Год назад тогда еще ребенок Данечка привез с собой в Израиль все учебники и несколько толстеньких энциклопедий. Объяснял это тем, что хочет чистых знаний, а интернет отвлекает. Через месяц, когда мы возвращались обратно, проверяющий мужчина в аэропорту попросил нас открыть чемодан.
– Это что? – спросил он.
– Книги, – сказал Данечка.
– Зачем? – спросил мужчина.
– Читать, – сказал Данечка.
Мужчина задумался. Пролистал пару энциклопедий. Нашел в одной обертку от шоколадки. Спросил, здесь ли мы их купили и если да, то где и зачем. Данечка объяснил, что привез их из Москвы и теперь увозит обратно.
– Зачем? – спросил мужчина.
Тут задумался Данечка.
– I’m a nerd (ботан, зануда), – сказал он наконец.
– It happens (бывает), – кивнул досматривающий мужчина, вернул нам чемодан и посмотрел на меня с сочувствием.
Вечером мы лежим под вентиляторами. В окне огромная луна, соседские дети сверху что-то бесконечно роняют, соседская собака снизу воет, в соседнем доме поют хором, кричат в телефон, смотрят ужастик, ужинают – все рядом и громко, но когда у тебя два дня до самолета, ты полон любви и покоя. Но что-то мучает. Чего-то не хватает.
– Авокадо! – говорю я семье. – Мы забыли авокадо!
У нас тут в Москве с авокадо плохо. Они, конечно, есть. Но, кажется, что живут под лозунгом «Умру, но не дозрею». Маленькие, твердые и упрямые. На кулинарных форумах и сайтах обсуждают способы «доведения авокадо до состояния спелости». Советуют складывать их в бумажные пакеты вместе с надкусанным яблоком, например, заворачивать в газету и беречь от прямых солнечных лучей, обматывать полотенцем и класть в шкаф на три дня, не разворачивать, чтобы не вспугнуть. Главное, пишут везде, не упустить момент, когда авокадо из стадии «я не готово к употреблению» переходит в стадию «ой, всё».
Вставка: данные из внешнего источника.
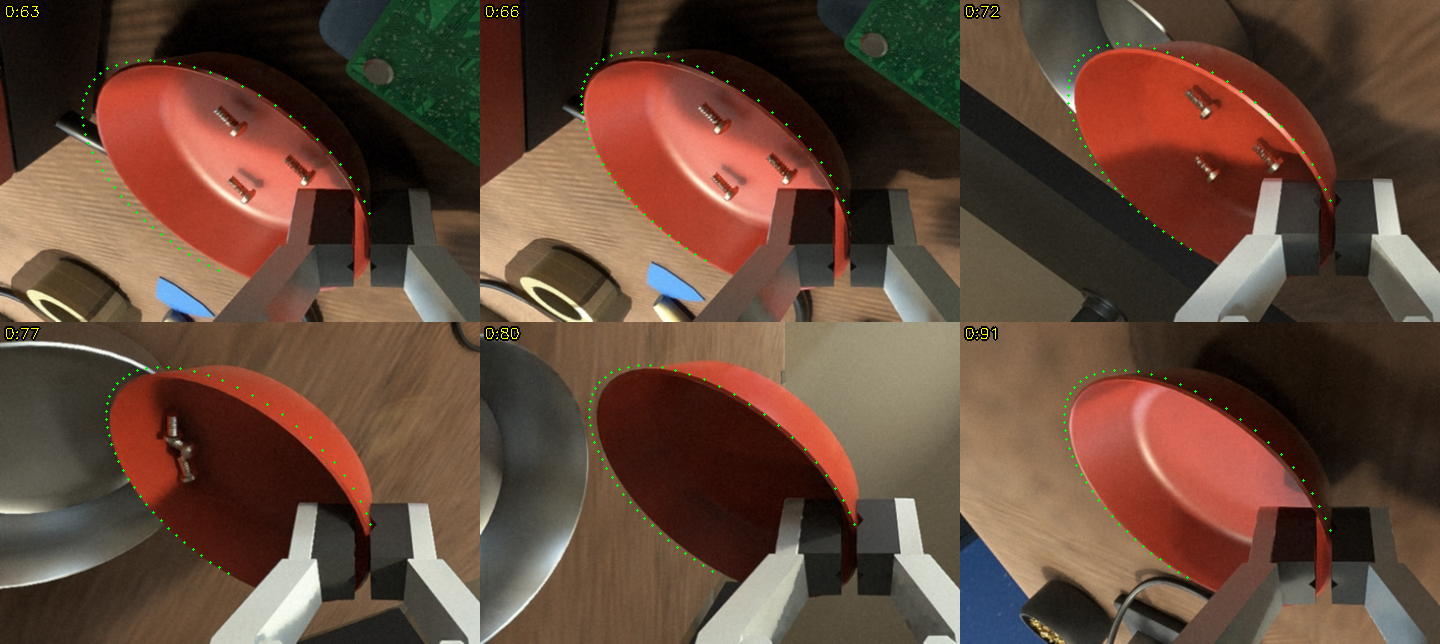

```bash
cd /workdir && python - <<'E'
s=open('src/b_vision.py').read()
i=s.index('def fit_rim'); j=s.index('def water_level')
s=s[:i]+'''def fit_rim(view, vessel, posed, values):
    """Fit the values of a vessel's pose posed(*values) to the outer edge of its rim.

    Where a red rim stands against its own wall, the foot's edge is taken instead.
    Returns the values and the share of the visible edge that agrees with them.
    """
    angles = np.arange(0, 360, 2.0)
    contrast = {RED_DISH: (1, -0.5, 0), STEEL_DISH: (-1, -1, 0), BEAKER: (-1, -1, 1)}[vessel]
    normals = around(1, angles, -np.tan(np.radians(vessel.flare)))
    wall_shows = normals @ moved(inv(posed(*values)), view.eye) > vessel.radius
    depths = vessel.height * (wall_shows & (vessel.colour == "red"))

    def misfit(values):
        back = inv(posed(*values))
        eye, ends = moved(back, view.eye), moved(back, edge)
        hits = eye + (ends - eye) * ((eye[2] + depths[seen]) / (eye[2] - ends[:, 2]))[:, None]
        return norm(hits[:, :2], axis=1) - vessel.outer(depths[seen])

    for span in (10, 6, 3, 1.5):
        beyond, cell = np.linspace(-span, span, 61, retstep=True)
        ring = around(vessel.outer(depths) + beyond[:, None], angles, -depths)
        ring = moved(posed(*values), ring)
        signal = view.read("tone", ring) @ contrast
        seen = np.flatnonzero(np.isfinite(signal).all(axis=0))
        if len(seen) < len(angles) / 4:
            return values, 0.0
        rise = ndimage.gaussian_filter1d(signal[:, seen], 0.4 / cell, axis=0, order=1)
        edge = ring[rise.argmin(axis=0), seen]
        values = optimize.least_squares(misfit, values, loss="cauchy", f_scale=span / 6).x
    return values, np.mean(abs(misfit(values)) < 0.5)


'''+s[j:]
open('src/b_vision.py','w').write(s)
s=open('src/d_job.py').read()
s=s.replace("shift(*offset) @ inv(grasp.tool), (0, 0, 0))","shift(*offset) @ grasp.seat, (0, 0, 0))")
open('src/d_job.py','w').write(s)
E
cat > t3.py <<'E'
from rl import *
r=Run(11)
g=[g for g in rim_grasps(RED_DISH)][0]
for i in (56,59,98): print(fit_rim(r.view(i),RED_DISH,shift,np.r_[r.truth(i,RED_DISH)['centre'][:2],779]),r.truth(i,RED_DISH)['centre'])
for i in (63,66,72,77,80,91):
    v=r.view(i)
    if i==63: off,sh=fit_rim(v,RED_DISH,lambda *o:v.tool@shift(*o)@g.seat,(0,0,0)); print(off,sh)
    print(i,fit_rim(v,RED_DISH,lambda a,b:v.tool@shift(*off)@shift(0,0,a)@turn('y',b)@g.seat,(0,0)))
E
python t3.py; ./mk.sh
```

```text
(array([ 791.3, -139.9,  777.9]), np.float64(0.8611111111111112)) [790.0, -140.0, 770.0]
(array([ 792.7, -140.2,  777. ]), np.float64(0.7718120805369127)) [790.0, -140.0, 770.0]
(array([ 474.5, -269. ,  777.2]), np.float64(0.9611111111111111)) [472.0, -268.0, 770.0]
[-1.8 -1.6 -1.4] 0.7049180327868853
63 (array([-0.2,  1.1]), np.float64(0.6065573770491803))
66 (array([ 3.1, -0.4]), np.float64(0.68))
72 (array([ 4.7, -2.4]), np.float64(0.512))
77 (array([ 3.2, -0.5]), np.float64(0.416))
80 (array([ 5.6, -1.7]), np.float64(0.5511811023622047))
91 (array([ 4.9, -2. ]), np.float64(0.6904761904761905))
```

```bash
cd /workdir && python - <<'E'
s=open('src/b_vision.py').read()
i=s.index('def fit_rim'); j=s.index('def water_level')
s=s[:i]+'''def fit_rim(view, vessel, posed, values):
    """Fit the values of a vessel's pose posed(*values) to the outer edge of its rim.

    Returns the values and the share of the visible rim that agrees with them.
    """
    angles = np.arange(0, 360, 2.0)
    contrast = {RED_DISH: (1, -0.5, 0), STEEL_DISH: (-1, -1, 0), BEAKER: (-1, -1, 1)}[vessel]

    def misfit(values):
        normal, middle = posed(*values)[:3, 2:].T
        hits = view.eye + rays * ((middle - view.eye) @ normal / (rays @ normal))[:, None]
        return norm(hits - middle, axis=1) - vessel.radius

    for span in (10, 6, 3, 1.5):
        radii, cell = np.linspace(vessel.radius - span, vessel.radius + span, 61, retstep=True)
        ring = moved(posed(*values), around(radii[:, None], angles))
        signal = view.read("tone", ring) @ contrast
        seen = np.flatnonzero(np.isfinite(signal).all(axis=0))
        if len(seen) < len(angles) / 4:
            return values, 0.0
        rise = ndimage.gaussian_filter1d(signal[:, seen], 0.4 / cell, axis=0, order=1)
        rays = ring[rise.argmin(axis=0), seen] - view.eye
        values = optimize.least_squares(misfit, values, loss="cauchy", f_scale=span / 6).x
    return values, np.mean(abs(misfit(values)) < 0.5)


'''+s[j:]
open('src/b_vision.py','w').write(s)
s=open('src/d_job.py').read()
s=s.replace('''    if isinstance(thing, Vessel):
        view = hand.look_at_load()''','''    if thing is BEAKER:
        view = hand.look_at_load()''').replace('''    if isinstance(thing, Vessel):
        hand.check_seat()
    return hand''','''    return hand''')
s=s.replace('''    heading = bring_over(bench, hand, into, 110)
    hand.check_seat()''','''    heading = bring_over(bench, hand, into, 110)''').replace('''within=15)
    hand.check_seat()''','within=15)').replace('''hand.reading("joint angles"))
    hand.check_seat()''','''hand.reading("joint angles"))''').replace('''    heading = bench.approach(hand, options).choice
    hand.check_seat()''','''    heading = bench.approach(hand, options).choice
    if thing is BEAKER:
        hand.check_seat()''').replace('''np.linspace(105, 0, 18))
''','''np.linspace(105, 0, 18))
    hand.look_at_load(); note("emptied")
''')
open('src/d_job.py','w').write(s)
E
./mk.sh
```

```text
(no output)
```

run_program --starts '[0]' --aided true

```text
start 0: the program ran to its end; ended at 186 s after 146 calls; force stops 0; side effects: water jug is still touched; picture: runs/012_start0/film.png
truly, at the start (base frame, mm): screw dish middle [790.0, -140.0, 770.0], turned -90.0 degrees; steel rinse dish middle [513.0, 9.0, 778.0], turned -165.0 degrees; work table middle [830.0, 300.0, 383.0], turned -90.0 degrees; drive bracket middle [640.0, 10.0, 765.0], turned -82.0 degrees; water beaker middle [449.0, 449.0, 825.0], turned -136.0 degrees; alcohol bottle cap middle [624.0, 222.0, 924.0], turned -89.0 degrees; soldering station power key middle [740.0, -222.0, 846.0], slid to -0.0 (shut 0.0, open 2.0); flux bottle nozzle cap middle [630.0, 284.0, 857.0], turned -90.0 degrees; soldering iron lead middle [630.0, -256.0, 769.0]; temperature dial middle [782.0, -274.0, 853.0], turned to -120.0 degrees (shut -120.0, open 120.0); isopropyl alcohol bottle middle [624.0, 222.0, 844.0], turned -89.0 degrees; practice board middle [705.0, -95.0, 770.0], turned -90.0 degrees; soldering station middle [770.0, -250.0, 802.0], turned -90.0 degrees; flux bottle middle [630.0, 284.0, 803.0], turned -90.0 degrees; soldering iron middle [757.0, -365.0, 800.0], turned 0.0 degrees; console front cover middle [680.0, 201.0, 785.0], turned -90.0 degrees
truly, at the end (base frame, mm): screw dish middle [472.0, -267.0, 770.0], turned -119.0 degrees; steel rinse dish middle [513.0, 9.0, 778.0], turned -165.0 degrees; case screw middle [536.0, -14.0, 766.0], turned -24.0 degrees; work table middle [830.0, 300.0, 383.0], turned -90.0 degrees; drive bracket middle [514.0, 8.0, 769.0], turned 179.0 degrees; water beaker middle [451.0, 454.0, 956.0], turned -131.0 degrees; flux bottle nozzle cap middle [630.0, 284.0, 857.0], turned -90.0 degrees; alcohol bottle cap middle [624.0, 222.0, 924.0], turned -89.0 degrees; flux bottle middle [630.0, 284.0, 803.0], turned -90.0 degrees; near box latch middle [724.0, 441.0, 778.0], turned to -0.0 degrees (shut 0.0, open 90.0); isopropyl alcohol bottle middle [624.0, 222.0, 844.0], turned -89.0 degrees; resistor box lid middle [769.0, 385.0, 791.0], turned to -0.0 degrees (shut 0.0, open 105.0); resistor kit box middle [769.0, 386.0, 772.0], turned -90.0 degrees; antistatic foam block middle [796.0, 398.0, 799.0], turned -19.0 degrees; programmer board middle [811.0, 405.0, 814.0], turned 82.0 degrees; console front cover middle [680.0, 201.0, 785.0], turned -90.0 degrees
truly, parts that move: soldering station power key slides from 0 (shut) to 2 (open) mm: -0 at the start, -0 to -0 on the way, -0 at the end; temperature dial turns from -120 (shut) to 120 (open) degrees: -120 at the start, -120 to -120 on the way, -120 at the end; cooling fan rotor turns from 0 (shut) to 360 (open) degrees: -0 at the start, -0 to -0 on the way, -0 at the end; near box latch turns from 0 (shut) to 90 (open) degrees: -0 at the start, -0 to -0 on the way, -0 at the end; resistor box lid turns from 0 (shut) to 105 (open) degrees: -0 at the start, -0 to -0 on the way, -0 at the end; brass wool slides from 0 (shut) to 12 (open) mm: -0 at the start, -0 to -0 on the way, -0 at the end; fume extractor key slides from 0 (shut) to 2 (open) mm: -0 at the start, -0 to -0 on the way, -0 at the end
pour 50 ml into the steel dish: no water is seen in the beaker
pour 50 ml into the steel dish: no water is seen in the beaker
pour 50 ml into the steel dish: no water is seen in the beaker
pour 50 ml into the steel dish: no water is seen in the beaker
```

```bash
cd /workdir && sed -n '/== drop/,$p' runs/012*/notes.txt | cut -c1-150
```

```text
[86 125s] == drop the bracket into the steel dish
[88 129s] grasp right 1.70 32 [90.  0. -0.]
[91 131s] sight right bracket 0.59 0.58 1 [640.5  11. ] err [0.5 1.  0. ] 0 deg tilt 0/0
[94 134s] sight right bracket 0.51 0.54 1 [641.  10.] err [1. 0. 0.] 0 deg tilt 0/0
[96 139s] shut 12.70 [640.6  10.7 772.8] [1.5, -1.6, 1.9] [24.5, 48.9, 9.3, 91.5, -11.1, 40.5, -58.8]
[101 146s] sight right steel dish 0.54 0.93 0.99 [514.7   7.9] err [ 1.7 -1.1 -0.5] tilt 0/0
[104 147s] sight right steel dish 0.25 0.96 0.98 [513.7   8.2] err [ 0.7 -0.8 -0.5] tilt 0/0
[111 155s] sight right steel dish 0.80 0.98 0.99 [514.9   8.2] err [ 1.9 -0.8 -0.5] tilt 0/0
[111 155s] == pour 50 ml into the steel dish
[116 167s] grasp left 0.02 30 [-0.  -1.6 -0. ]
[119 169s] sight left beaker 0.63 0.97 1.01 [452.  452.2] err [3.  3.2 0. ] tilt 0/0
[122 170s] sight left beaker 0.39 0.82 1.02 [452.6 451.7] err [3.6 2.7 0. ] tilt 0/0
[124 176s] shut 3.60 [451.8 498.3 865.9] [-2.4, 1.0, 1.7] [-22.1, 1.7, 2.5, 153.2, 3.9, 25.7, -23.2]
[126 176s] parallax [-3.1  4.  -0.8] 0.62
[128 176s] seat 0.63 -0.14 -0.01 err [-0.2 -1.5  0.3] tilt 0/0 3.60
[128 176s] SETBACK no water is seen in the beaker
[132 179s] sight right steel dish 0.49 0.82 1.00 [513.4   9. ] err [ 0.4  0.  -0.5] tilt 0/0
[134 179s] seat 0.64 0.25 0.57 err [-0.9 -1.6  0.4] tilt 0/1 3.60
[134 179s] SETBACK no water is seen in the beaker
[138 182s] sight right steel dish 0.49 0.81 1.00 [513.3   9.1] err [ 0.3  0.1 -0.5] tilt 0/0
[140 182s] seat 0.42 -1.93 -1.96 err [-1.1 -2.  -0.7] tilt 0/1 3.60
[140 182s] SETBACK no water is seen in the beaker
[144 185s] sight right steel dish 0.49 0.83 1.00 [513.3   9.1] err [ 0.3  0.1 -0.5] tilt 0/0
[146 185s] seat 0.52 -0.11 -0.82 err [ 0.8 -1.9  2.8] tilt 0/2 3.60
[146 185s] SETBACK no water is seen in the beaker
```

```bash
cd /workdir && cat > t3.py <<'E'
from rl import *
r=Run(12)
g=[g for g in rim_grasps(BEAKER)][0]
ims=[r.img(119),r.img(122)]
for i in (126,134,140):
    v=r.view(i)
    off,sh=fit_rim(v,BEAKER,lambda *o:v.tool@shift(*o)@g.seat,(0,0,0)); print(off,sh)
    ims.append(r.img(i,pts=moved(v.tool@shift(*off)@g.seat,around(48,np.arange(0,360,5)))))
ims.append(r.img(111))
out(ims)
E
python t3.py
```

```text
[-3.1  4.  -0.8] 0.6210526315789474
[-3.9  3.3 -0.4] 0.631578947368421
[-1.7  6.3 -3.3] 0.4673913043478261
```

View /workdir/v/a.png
Моя подруга М. прошлой зимой слетала в Израиль и пожила с моей семьей. Вернувшись, сказала, что не представляет жизни без авокадо. Теперь у нас авокадный клуб – мы ищем места, где водятся авокадо, покупаем, обмениваемся информацией об их самочувствии:
– Как там твое, зреет?
– Мое что-то плохо. Сегодня проверяла – пошло пятнами.
– Переложи его к банану.
– Нет, мое с бананом не совместимо, вернусь к яблоку.
– Ну как, стало мягче?
– Стало. Но, боюсь, это уже несъедобная стадия.
Недавно сквозь мороз и снега пришла на Измайловский рынок. Увидела авокадо, припала, потрогала все, выбрала свое, прижала к сердцу.
– Деточка, – сказала мне стоявшая рядом бабушка, – что же ты эти еврейские груши берешь, они же зеленые и елкой пахнут, возьми лучше морковку.
Мне очень не хватает здесь моря и солнца. Но в декабре даже мечтать о них не получается. Поэтому я хожу за авокадо, выхаживаю их – в пакете или в полотенце, – осторожно глажу, держу в ладонях, как кусочек лета.
– Мама опять разговаривает с авокадо, – говорит семье по скайпу подросток Данечка, – значит, скоро прилетим. Кстати, что вам привезти? Диктуйте список.